Music Diary, Vol. -24


For the rationale behind this mad effort, explanations here. The full series of Music Diary posts are here. The full playlist is above, also here.

Week of July 24-30, 2023

Lyrics: Patti LuPone (Blitzstein), "The Nickel Under Your Foot"
Song: Among its many virtues, I'd say the secret weapon of this unaccountably infectious Kruangbin/Leon Bridges cut is the sunny G7 chord that first pops up at :12. Tell me your ear isn't just waiting for that fix every time it comes around.
Album: Another record I can't find on streaming is this slender, beguiling 1985 João Gilberto compilation, which I used to own on cassette. Reconstructed as a playlist, it packs 14 perfect songs into under 30 minutes. Ótimo!

Lyrics: Buck Owens, "Act Naturally"
Song: Bennett, Brubeck, Styne, Sondheim—who could ask for anything more.
Album: I love every tune on this wide-ranging Gaby Moreno record, not just the ones with Marc Ribot, Jim Keltner, David Garza, or Chris Thile. A ravishing feast of songcraft and sound.

Lyrics: Parker Milsap, "I Hope I Die"
Song: The first Rush song I liked wasn’t “Tom Sawyer” but this prickly, poppy, slightly preachy jam. Hearing it again recently I had a heretical thought: With its angular guitar and nods to reggae, it sounds as much like New Wave as it does prog rock.
Album: It may sound dismissive or reductive to say that this great Faye Webster record from 2019 is a mood, but in this case I mean it as high praise. The ubiquitous pedal steel guitar is like a siren’s song luring us into a warm bath.

Lyrics: Sinead O'Connor, "The Emperor's New Clothes"
Song: This early bop had her signature howling abandon and unbiddable intensity, but as Sinéad once said it’s “simply about shagging.” Along with “Mandinka” it’s one I always turn up when it comes on.
Album: Sinéad’s first 3 records meant the world to me but it was her fourth—a mostly ruminative, tender reclamation of faith in the image of the Divine Feminine—that truly moved me, and still does.

Lyrics: The Who, "Blue Red and Grey"
Song: Love this lightly bouncy, slightly trippy, sneakily evanescent Solange cut, and not just for the minute of exquisite harmonized hocketing that opens it.
Album: This 1988 classic from Milton Nascimento opens with a gorgeous free-tempo ode to River Phoenix and ends with a springy tribute to childhood innocence. In between: Herbie Hancock, Nana Vasconcellos, folk, jazz, spirit, and saudade.

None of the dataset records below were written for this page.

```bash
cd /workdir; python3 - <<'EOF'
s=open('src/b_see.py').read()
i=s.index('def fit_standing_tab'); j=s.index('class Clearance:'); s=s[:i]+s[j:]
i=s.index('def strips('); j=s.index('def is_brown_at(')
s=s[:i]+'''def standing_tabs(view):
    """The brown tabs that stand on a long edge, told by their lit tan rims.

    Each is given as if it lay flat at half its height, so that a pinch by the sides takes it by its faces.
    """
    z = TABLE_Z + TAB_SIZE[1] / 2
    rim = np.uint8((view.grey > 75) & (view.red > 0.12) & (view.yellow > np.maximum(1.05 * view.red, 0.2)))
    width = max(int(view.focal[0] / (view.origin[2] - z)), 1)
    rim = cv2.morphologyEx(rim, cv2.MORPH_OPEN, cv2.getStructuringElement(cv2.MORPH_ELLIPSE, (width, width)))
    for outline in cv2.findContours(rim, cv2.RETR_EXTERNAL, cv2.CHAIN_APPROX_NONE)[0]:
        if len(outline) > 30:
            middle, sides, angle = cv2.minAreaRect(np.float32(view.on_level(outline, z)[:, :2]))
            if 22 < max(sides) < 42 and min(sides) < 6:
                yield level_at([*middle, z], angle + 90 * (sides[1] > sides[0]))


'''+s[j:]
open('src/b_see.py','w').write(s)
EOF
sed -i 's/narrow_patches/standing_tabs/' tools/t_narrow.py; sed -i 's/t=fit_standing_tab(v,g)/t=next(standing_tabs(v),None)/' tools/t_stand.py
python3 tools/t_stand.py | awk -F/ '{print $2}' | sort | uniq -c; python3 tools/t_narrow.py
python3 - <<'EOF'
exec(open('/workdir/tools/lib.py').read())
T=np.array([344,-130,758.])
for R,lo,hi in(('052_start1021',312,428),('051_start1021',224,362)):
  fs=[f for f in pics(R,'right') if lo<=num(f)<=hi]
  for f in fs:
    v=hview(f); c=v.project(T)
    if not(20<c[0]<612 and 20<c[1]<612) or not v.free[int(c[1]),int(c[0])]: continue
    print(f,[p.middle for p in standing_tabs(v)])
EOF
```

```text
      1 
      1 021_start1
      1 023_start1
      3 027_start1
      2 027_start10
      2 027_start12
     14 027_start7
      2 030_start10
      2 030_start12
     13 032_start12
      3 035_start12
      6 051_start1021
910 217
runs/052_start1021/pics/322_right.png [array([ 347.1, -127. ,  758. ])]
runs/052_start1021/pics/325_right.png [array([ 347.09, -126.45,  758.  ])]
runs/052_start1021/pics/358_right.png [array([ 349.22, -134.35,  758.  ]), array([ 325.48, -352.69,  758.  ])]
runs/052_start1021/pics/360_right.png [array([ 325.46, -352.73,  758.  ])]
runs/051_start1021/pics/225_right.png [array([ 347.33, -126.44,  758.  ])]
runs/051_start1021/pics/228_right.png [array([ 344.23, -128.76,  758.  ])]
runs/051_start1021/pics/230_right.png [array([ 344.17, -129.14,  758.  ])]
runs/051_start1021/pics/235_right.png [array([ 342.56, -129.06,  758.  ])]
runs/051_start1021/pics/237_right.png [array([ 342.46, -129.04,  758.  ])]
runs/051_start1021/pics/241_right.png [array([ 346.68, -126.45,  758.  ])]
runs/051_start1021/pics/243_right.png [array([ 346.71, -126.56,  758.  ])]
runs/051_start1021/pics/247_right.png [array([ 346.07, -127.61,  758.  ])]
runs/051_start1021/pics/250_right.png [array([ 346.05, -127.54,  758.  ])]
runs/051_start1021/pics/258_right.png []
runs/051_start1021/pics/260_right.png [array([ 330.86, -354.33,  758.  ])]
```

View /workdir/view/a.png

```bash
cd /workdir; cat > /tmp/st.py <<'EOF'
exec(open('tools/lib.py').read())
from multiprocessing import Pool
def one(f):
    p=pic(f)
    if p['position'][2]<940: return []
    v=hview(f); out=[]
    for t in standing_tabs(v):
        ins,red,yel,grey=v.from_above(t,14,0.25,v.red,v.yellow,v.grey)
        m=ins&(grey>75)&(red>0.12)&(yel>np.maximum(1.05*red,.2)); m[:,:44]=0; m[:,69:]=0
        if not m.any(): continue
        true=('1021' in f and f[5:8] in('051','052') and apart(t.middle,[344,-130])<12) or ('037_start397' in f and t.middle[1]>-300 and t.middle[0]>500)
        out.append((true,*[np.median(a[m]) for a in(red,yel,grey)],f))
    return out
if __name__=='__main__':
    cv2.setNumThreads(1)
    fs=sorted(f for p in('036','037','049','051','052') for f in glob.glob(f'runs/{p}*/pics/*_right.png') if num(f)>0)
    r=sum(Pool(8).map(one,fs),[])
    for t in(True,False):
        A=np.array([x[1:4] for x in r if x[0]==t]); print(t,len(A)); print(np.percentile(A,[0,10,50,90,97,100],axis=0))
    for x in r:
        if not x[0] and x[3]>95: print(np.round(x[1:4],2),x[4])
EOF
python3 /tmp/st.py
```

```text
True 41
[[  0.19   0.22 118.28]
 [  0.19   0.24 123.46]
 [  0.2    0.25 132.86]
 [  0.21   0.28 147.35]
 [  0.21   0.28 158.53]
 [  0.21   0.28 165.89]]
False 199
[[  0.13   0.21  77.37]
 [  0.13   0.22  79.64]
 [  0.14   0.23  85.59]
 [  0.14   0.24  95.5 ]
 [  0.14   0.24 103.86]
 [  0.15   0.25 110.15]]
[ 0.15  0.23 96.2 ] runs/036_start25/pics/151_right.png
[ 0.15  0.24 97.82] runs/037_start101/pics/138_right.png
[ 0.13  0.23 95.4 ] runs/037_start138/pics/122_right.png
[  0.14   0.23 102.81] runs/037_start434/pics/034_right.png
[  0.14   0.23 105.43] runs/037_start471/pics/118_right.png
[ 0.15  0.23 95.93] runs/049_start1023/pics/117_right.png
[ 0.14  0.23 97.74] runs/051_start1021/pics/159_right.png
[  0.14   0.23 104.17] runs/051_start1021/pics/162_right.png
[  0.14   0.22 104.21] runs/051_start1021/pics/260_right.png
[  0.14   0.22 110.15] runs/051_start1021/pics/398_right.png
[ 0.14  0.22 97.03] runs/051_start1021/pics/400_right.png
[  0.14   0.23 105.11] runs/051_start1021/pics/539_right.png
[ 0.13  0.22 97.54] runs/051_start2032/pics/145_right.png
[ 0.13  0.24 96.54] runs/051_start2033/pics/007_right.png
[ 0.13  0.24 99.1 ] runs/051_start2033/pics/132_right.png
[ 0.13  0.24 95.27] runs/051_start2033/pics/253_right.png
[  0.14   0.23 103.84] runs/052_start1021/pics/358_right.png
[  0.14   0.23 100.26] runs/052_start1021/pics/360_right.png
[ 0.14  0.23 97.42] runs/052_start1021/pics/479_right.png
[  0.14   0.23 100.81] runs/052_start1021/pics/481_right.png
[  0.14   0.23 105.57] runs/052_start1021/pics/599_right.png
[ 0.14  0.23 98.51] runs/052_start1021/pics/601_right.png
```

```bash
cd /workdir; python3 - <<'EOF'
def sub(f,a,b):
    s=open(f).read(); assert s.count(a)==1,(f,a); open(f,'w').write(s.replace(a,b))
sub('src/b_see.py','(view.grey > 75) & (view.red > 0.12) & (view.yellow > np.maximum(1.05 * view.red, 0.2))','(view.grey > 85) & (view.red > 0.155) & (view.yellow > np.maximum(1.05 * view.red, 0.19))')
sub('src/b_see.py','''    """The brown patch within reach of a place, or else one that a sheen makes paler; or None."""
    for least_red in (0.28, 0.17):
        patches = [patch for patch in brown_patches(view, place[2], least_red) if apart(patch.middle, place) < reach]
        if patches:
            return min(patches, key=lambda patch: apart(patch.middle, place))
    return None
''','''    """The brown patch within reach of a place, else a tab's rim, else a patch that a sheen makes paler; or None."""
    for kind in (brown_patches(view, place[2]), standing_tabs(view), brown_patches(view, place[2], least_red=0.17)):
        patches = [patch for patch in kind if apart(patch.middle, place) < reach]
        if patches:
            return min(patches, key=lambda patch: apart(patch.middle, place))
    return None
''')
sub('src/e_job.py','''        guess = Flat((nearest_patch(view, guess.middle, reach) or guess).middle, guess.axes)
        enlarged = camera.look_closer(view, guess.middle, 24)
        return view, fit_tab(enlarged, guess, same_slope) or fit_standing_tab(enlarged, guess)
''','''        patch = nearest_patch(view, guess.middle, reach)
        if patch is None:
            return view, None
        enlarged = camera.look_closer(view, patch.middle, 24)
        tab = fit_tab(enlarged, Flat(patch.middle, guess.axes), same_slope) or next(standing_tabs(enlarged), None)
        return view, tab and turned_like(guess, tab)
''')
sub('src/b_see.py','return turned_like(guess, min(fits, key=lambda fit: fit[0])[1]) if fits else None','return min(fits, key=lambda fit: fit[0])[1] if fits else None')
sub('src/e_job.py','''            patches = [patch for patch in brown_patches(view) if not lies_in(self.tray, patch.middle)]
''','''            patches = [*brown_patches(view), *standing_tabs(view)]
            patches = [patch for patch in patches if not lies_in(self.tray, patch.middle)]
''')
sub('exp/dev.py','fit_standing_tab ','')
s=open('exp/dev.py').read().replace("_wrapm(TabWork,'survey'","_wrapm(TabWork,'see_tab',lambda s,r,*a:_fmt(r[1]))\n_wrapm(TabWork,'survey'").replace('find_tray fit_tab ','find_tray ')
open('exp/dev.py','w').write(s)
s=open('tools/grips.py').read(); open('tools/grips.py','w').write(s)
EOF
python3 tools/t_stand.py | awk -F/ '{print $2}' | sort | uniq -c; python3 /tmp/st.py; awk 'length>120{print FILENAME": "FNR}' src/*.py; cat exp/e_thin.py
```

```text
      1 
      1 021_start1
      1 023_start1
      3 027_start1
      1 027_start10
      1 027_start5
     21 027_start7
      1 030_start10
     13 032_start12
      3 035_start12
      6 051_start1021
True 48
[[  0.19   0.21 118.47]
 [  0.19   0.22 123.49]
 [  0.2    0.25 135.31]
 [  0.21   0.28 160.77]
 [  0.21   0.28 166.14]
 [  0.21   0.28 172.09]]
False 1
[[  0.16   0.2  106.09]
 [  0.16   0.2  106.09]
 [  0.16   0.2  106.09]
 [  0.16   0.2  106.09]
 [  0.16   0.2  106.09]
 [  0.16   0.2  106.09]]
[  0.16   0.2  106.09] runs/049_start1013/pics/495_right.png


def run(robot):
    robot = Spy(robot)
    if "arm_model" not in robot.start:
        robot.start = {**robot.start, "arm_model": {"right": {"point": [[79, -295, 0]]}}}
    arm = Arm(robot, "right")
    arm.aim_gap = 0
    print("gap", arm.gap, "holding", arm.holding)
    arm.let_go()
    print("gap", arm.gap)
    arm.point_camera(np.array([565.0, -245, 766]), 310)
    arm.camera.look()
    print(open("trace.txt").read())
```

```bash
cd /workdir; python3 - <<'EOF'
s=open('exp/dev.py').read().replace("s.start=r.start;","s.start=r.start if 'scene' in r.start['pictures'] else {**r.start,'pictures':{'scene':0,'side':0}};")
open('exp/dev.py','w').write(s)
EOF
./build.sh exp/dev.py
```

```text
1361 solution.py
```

Lyrics: corook, "if i were a fish"
Song: One of my favorite Elvis Costello deep cuts is this odd, beguiling, entirely self-recorded tune about two performers’ thwarted ambitions. It’s crafty and semi-sweet, with a spidery marimba-and-guitar break that’s both wry and unsettling.
Album: A record as lovely as it is batty, this 1960 Eden Ahbez collection is saved from utter cheesiness by its po-faced sincerity and, it may seem strange to say, a sense of sonic proportion and taste. You’re free to laugh but it’s not a put-on.

Lyrics: Sinead O'Connor, "All Babies"
Song: The theology of this Kid Prince Moore classic is a bit stark for me, but Marianne Faithfull’s sweet, unadorned rendition makes it go down easy.
Album: The same year he produced Elvis Costello’s KING OF AMERICA, T-Bone Burnett made this perfect collection of high lonesome quasi-spirituals, live to tape. Even given the producing/curating career that was to come, this is the best thing he’s done.